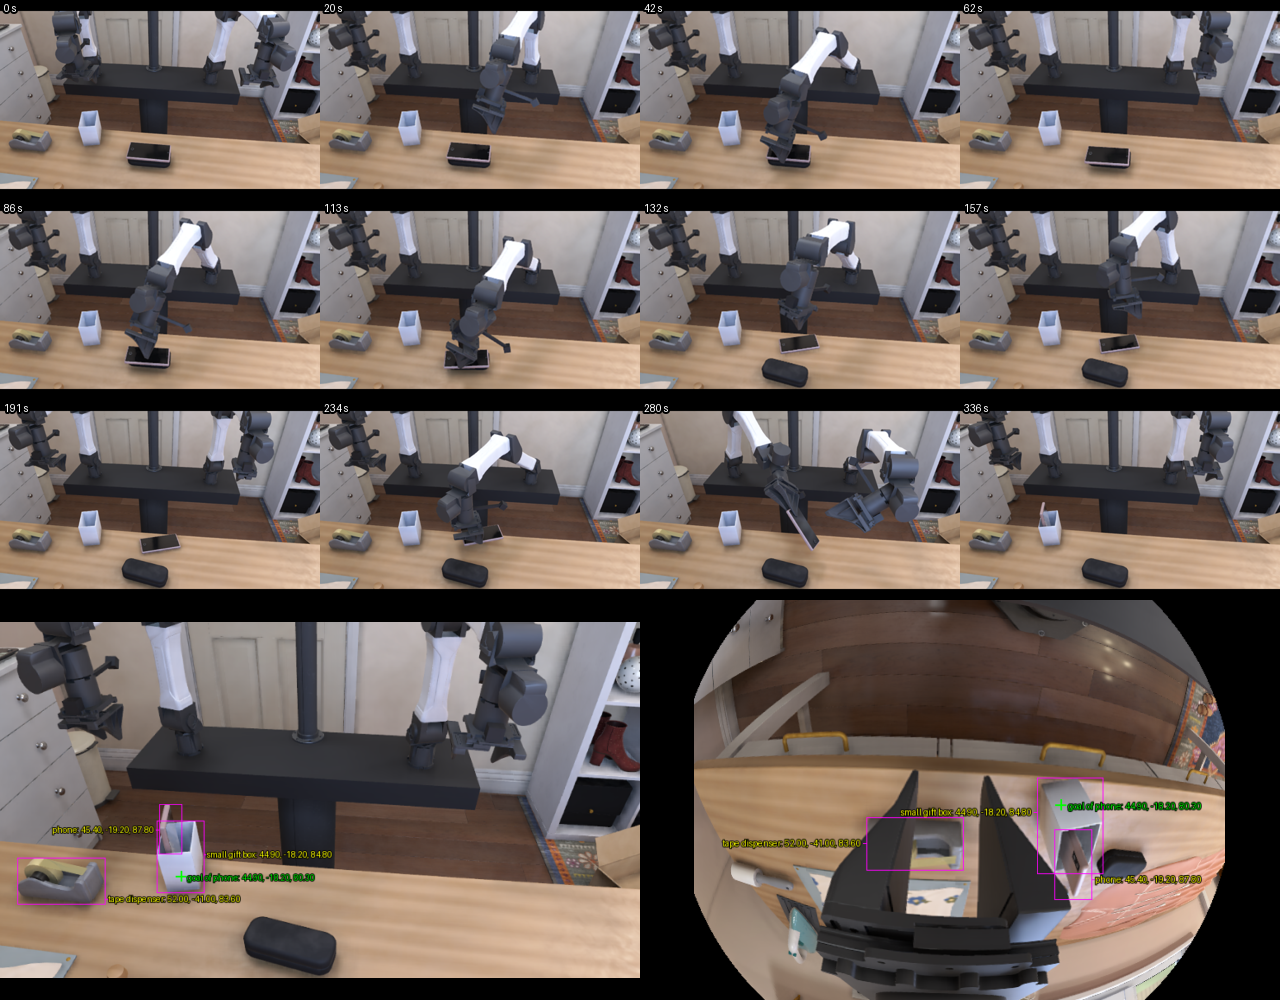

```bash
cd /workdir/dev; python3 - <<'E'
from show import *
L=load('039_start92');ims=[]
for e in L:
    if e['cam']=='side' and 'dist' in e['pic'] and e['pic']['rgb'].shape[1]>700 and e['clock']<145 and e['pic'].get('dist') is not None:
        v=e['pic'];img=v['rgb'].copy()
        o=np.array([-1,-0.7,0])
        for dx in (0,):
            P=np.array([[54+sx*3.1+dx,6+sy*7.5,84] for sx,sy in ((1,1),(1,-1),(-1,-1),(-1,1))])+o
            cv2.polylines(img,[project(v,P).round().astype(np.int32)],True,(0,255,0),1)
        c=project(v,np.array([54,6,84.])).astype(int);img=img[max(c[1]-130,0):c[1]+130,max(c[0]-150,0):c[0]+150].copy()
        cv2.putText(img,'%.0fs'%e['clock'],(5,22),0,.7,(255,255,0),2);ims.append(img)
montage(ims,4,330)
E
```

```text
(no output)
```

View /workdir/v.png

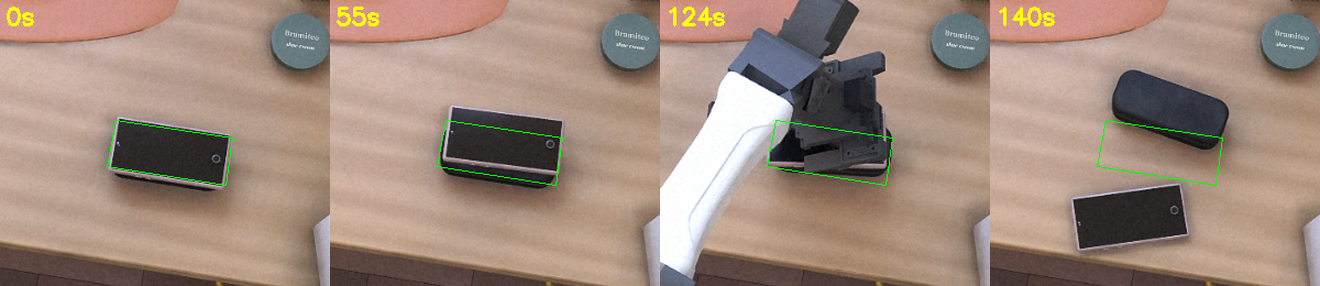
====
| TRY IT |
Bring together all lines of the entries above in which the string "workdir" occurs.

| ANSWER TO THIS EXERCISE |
cd /workdir/dev; python3 - <<'E'
View /workdir/v.png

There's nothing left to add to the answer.